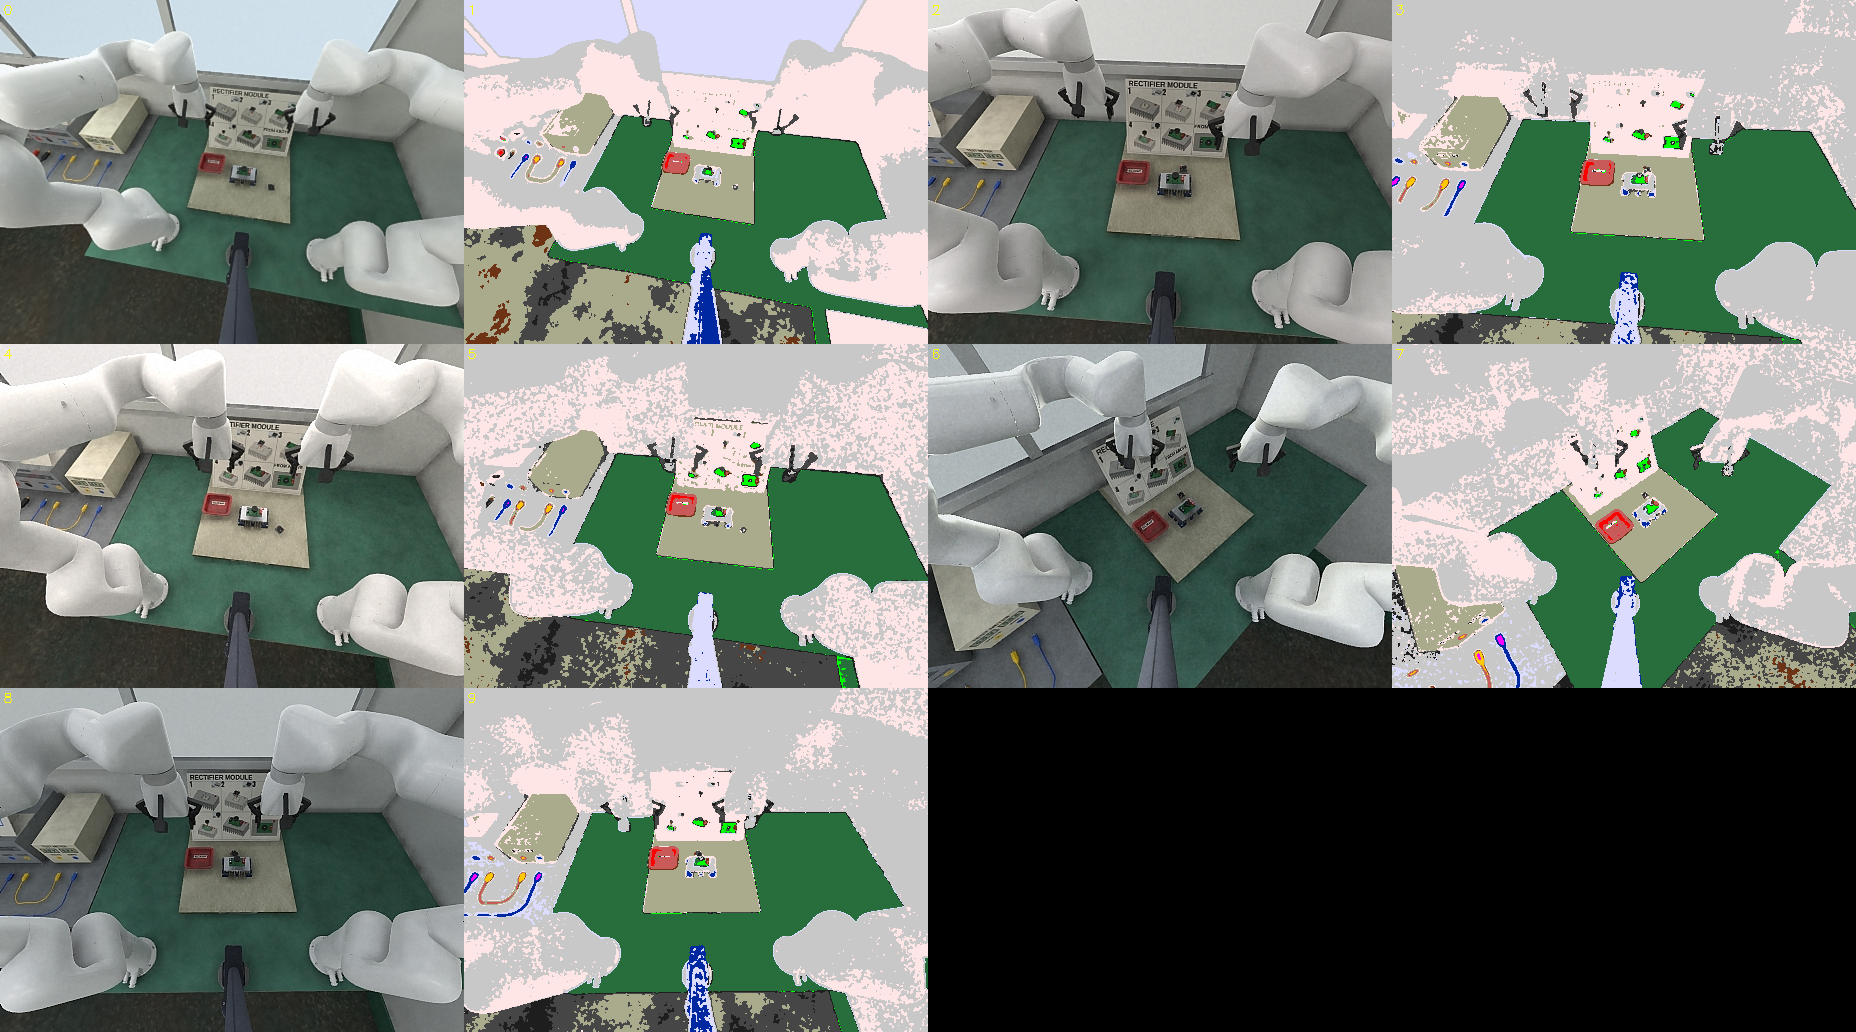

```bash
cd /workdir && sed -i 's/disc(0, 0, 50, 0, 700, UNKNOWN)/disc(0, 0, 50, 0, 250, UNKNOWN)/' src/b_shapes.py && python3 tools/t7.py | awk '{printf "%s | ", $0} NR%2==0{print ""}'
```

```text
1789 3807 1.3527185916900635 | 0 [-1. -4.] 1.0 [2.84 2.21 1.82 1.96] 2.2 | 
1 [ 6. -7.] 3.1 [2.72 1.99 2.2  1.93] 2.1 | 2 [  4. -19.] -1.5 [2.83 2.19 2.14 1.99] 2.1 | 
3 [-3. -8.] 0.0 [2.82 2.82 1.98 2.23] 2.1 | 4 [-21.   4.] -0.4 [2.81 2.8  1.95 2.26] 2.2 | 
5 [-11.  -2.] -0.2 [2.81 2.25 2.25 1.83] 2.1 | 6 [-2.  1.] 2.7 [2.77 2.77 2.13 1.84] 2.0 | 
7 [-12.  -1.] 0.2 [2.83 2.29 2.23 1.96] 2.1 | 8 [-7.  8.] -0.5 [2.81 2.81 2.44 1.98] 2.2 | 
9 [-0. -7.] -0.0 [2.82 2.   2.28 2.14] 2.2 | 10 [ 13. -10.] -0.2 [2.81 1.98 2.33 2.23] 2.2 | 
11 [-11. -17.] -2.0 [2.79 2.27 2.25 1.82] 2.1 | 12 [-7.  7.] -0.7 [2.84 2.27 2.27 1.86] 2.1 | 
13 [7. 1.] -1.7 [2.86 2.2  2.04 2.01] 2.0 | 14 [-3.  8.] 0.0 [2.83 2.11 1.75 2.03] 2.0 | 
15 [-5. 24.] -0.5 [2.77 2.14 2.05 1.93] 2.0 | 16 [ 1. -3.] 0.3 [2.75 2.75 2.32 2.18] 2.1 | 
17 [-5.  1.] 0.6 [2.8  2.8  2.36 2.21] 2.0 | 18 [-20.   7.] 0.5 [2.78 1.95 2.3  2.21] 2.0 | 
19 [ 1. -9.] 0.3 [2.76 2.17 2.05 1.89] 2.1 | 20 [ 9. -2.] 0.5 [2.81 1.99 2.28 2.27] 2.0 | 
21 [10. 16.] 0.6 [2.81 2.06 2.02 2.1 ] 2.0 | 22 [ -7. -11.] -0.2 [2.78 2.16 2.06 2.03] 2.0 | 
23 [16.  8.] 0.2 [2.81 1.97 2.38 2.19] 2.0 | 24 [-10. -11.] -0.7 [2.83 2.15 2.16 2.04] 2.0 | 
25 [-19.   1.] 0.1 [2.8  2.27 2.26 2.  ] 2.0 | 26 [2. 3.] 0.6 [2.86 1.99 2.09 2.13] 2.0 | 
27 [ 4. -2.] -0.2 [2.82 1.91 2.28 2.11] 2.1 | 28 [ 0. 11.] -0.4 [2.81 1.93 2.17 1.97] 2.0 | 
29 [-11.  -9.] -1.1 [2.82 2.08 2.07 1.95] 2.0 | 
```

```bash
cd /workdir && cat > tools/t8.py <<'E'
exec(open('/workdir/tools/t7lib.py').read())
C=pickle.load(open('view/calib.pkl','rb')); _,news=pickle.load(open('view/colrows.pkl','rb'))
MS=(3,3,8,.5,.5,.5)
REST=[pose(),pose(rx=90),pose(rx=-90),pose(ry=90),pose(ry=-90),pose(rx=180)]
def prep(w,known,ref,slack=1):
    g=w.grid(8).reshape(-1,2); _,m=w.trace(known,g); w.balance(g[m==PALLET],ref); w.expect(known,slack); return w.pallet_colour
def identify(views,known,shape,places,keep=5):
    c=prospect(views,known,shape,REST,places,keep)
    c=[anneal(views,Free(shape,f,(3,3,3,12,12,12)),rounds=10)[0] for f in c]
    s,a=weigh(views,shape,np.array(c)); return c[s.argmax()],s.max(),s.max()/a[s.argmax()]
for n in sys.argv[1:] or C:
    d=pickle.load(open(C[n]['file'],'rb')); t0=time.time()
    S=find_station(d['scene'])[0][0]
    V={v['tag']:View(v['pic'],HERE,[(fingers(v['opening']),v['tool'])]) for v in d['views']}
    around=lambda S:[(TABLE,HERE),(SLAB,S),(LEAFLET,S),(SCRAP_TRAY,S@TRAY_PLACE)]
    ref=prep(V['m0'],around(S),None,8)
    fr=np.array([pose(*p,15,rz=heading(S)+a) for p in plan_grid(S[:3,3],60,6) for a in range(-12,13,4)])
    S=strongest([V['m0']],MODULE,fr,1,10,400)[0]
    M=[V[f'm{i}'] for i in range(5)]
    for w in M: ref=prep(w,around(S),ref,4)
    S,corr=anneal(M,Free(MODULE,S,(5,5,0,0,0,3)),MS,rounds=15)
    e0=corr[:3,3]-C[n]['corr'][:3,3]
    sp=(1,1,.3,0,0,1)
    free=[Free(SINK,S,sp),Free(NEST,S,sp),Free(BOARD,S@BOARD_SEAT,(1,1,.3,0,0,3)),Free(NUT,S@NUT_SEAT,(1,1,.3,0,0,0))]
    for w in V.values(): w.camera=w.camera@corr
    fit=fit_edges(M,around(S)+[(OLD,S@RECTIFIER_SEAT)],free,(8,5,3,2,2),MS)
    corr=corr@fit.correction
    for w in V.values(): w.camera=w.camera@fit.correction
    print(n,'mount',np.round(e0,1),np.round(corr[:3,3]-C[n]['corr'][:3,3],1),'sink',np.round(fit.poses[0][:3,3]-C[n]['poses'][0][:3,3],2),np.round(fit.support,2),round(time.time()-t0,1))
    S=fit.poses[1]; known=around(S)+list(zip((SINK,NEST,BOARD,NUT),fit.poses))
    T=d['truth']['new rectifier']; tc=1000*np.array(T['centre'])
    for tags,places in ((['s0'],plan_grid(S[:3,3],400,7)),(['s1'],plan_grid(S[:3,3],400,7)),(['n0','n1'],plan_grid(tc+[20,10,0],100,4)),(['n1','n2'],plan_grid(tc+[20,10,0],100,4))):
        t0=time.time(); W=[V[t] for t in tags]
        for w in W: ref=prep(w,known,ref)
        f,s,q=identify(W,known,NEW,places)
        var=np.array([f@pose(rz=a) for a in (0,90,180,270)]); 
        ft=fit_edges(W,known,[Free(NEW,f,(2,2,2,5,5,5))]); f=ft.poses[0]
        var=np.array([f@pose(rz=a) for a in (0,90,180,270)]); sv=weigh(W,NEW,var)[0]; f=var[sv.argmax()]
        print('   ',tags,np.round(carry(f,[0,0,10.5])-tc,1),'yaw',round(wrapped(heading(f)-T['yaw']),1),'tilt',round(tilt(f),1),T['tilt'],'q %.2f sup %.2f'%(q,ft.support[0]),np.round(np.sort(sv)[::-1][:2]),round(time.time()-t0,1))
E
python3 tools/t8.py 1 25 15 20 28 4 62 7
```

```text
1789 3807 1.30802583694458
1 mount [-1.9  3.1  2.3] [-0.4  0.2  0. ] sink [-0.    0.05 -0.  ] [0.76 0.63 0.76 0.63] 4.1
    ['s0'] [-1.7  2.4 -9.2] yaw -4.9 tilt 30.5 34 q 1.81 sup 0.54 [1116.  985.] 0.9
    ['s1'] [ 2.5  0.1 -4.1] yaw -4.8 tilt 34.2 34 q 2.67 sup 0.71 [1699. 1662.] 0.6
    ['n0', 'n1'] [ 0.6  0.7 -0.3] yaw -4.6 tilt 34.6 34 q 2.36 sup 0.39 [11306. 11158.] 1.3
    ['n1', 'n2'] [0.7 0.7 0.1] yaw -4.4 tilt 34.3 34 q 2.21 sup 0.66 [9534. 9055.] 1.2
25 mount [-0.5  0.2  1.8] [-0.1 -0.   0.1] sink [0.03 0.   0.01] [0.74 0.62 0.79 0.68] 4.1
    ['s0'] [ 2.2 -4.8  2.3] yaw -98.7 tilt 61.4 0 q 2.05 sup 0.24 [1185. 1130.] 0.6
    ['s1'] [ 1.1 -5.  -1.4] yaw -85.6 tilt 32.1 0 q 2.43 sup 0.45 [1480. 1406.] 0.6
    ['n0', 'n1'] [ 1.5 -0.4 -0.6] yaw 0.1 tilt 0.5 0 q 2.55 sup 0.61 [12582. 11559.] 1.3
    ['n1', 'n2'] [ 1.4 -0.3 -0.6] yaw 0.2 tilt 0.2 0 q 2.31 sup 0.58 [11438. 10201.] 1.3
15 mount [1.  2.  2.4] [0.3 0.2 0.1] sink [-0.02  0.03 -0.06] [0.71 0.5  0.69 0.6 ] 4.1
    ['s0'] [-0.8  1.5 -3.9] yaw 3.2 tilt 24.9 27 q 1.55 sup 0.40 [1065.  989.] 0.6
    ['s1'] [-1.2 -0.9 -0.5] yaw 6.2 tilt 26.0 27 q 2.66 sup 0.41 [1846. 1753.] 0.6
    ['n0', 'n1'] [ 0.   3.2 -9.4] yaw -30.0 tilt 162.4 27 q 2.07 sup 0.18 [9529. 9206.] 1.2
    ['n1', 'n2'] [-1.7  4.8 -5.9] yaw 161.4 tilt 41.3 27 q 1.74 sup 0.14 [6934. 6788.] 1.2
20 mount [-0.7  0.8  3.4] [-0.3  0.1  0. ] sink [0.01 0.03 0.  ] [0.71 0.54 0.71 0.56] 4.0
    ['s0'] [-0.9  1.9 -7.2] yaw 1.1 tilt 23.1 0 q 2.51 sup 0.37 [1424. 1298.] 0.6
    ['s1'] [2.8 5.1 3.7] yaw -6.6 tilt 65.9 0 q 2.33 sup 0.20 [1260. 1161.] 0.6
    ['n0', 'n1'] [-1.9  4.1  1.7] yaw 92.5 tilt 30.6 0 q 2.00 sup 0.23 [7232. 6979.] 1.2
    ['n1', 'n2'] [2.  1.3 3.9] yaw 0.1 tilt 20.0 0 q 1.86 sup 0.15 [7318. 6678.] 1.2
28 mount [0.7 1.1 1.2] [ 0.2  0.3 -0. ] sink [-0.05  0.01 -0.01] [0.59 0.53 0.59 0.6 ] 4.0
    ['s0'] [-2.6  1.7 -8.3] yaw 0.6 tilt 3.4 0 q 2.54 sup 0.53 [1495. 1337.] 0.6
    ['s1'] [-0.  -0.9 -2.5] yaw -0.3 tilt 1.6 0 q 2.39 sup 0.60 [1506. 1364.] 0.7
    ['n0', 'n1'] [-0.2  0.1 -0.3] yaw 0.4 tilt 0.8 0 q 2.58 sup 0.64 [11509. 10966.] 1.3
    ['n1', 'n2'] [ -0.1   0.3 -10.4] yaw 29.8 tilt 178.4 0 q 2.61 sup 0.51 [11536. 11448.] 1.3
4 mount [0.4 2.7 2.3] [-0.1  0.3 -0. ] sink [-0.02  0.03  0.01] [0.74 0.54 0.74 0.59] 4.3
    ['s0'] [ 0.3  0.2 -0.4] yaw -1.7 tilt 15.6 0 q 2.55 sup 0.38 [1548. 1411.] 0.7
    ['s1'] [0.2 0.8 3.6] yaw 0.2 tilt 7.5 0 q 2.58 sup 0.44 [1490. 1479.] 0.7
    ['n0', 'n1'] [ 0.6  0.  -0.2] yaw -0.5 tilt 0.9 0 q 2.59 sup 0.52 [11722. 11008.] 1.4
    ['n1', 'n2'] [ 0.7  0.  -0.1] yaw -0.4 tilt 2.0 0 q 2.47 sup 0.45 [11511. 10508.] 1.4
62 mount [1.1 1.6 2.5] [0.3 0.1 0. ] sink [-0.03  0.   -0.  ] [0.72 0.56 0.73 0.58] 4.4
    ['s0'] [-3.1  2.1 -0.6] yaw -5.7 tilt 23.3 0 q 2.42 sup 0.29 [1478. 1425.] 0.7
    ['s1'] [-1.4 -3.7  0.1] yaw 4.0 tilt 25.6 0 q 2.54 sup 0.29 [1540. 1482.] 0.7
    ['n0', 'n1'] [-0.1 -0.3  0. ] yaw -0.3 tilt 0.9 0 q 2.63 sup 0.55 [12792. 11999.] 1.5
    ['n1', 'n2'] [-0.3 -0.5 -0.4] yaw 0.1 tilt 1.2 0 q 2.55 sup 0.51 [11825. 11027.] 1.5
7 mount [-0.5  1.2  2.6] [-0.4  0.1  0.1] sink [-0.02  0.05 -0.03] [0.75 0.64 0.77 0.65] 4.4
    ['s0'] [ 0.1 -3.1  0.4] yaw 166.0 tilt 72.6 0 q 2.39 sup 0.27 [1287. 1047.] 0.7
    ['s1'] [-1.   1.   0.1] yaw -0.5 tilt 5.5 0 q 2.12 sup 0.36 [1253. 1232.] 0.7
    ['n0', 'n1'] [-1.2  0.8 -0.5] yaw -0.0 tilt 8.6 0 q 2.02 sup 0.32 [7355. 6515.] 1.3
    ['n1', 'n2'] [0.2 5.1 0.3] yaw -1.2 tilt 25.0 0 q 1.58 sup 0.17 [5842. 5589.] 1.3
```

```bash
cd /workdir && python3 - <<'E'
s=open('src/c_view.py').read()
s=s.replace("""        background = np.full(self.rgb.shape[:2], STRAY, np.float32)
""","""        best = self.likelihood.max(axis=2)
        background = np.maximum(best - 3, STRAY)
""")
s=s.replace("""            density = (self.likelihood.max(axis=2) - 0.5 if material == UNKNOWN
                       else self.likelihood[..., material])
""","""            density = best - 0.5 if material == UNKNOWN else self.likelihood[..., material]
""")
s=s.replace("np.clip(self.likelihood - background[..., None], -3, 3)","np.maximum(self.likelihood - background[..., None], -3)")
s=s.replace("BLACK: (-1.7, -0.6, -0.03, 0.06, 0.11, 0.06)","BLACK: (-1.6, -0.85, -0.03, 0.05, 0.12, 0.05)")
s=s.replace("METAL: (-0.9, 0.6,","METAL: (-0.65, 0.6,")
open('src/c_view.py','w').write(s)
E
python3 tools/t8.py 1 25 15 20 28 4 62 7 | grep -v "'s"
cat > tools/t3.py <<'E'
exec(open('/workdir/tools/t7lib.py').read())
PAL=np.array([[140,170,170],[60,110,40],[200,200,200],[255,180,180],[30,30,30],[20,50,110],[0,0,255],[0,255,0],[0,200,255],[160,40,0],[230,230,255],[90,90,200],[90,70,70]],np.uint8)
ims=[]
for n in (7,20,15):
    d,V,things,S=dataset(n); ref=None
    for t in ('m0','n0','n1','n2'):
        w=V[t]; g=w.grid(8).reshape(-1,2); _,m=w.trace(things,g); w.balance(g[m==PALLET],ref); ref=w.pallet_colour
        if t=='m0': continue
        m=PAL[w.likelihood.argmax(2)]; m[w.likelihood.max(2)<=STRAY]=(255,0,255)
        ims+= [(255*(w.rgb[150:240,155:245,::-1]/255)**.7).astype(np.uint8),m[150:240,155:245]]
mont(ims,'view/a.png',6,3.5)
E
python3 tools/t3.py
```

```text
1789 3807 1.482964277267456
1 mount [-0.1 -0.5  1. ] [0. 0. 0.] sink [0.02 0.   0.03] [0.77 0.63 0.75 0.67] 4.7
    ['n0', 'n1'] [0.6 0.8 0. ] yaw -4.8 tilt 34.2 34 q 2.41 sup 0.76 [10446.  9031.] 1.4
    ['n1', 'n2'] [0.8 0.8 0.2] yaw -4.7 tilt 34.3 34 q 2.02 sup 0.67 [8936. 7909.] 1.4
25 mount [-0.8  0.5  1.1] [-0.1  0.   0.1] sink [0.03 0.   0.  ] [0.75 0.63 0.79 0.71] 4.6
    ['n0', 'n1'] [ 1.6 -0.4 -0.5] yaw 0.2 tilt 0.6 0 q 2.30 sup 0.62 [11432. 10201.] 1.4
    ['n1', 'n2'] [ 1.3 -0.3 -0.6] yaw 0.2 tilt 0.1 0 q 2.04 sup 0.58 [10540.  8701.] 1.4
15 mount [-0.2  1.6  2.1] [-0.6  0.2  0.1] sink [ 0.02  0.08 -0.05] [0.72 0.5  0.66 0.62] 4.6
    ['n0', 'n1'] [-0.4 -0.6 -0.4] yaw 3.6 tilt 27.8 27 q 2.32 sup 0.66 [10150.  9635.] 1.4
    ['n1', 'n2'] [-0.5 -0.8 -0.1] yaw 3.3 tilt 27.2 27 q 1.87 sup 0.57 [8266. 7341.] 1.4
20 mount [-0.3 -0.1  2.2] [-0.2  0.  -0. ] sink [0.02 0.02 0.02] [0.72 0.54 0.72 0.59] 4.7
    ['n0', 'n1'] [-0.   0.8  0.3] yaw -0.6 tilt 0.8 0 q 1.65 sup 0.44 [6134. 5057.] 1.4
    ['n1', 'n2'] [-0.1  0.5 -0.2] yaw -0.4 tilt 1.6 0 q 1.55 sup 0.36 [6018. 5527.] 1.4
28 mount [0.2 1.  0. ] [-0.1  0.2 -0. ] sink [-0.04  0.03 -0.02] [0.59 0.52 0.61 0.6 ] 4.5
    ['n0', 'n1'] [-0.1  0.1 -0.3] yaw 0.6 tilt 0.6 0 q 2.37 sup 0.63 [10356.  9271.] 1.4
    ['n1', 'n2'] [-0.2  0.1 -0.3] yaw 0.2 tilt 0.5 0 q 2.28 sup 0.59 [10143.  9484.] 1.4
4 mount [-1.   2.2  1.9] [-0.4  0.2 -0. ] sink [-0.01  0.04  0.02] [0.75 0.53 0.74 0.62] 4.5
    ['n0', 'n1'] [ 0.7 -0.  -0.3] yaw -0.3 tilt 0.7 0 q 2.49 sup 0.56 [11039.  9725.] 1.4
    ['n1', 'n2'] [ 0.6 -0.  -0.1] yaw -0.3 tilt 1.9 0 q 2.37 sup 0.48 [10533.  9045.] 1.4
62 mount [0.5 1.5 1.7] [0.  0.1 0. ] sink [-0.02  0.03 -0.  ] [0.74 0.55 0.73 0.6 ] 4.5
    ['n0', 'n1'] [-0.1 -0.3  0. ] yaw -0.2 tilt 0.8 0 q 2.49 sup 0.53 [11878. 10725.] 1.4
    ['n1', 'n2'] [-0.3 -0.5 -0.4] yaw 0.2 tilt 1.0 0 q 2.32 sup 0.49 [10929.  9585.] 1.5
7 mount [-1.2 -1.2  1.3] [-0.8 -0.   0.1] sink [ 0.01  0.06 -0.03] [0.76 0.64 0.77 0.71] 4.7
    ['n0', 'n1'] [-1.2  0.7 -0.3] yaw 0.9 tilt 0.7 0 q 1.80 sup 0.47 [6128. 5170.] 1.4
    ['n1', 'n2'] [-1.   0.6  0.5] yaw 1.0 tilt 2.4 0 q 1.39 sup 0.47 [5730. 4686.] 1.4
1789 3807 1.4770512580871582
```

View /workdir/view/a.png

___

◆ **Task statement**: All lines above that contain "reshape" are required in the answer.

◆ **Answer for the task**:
    g=w.grid(8).reshape(-1,2); _,m=w.trace(known,g); w.balance(g[m==PALLET],ref); w.expect(known,slack); return w.pallet_colour
        w=V[t]; g=w.grid(8).reshape(-1,2); _,m=w.trace(things,g); w.balance(g[m==PALLET],ref); ref=w.pallet_colour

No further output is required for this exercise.